Like Wiegand, Boylan seems comfortable with the existing Master Plan as a roadmap for planning decisions in Gardiner, but also notes that it is supposed to be reviewed every eight to ten years, “to see if our goals and priorities have changed with the makeup of the community” as Gardiner’s demographics shift over time. “Any Zoning Law is a moving target,” he says in respect of the recent controversies over the 2008 changes in that document, which he feels are often the result of “misunderstanding by applicants of the meaning of ‘use-by-right’…Any nonconformity may require referral to another body, and that takes time…Generally, applicants who stay on task and address issues in a diligent manner have moved through the system without much delay.”
Boylan is also on the same page with Wiegand on the need for the ZIC to come up with a recommendation for a procedural document that will “give people realistic expectations of timelines and expenditures” on the path to obtaining approval for their development proposals. Whenever someone applies, “There should be an informational meeting including the Building Inspector and the Town’s planning consultant right at the beginning of the process,” he says.

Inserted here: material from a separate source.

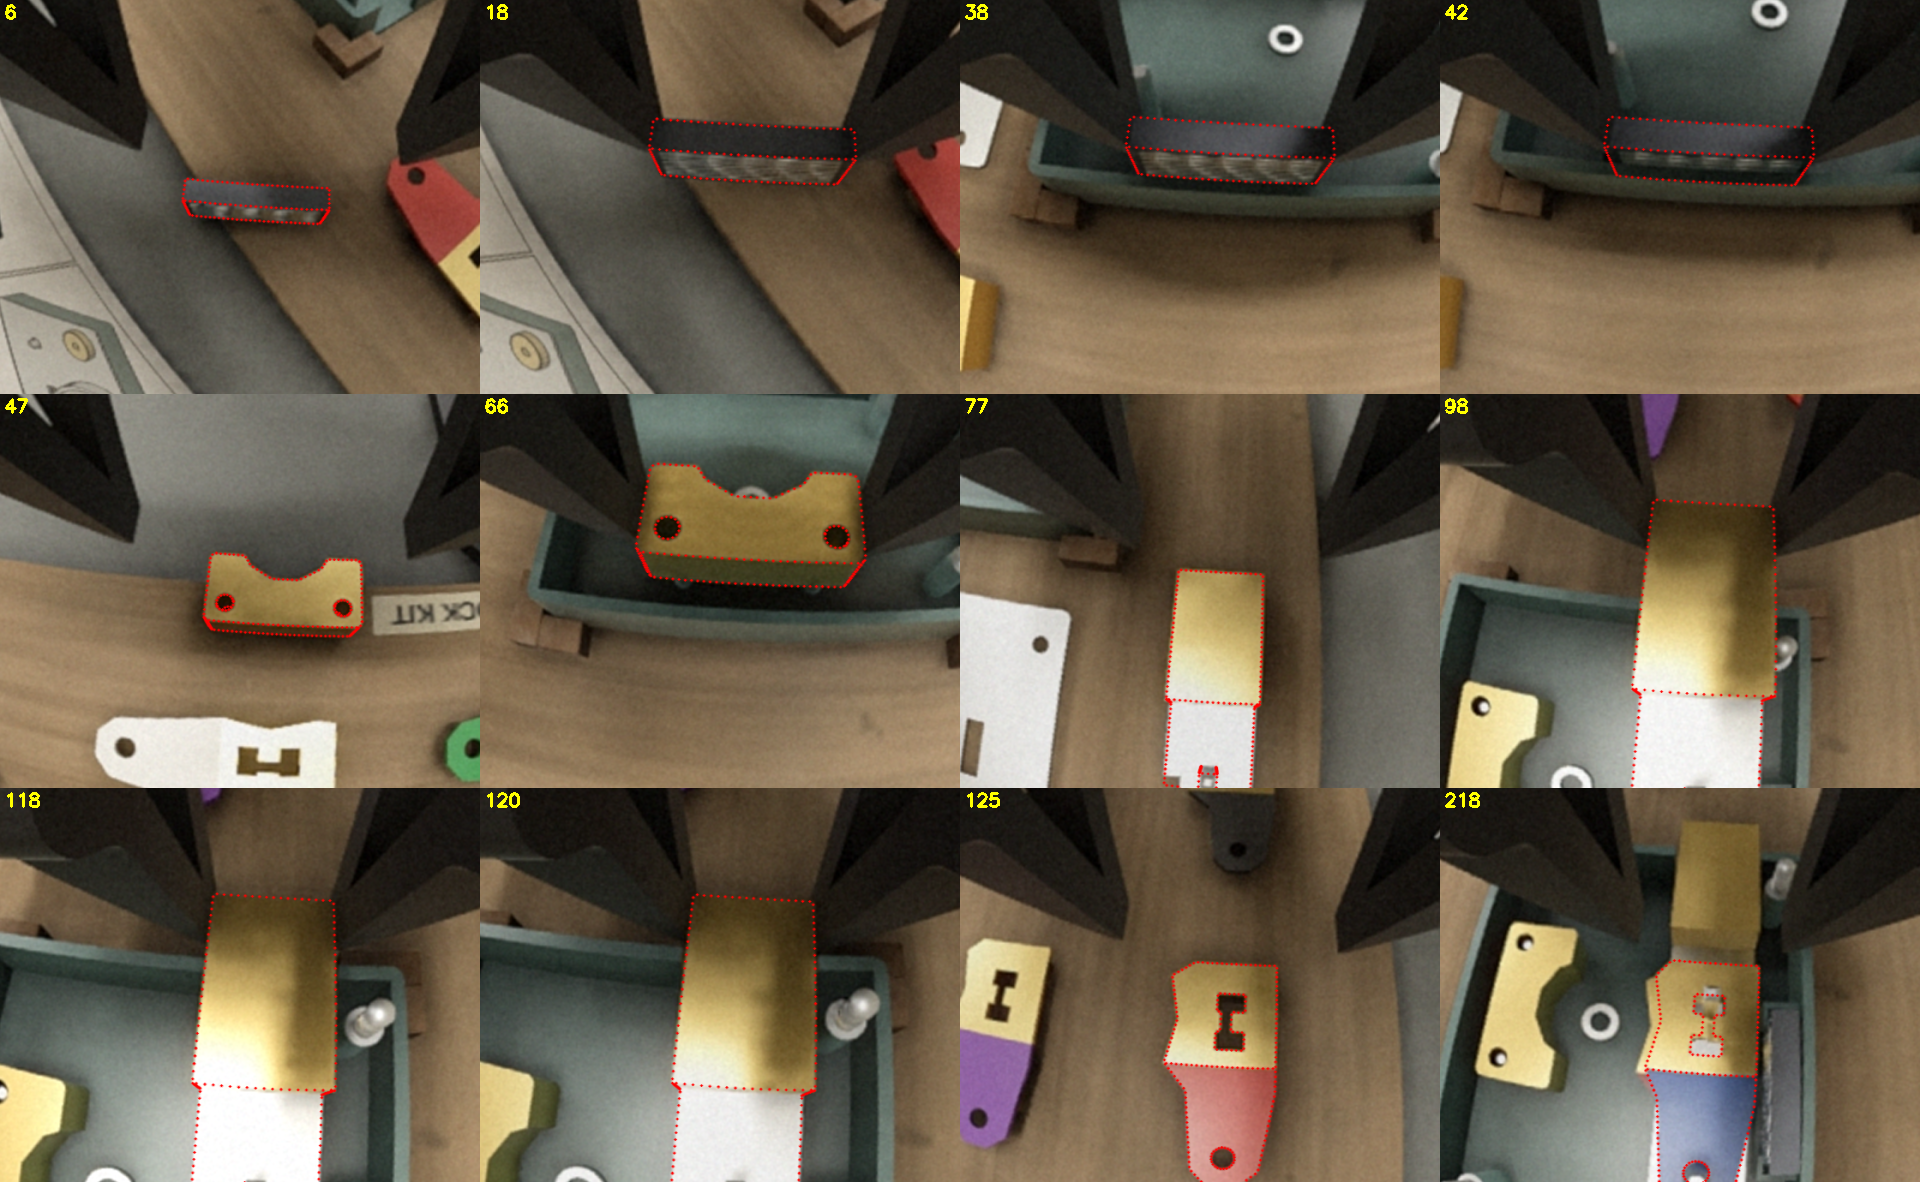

With regard to the cell tower controversy, Boylan recused himself from comment at the present time, since the issue is soon to come before the Town Board on which he hopes to serve. But he does seem somewhat amused by accusations of lack of transparency or public input in recent spending decisions that were outside the Town Board’s purview, such as the purchase of a half-million-dollar fire truck or the $750,000 mortgage on the new Gardiner Library: “I’ll bet that the folks who complained about the library decision not being fully disclosed were probably the same ones who other people complained didn’t tell them about the Fire District meeting.” Both groups, he says, “did it the way they were doing it forever. People who were interested came out. It was the higher dollar value that created the controversy. When expenditures exceed a certain dollar level, maybe there needs to be a review committee to ensure that the Town gets the best bang for the buck.”
Like every other candidate interviewed, Boylan emphasizes the need for fiscal responsibility, especially in tough times. “Just like in a household, we need to curb spending…In a small town like Gardiner, a good expenditure is running a smooth machine. We need to be lean and mean.” Unlike the state and federal governments, “We don’t have any ‘non-essential’ employees,” he points out. “We don’t have the capacity to keep taxes down right now, due to the lack of revenue from sales and mortgage taxes. Only four percent of what people pay in ‘local’ taxes is what we actually control; the rest goes to the county.”
Boylan sees hope ahead for less of the conflict and polarization that some people see as characterizing Gardiner politics. “There’s a lot of common ground,” he says. “We’ve all chosen to live in one of the most beautiful towns in Ulster County. Everybody wants the same thing; we’re just not talking about how to get there together…What I want to do is represent all members and parts of the community equally.”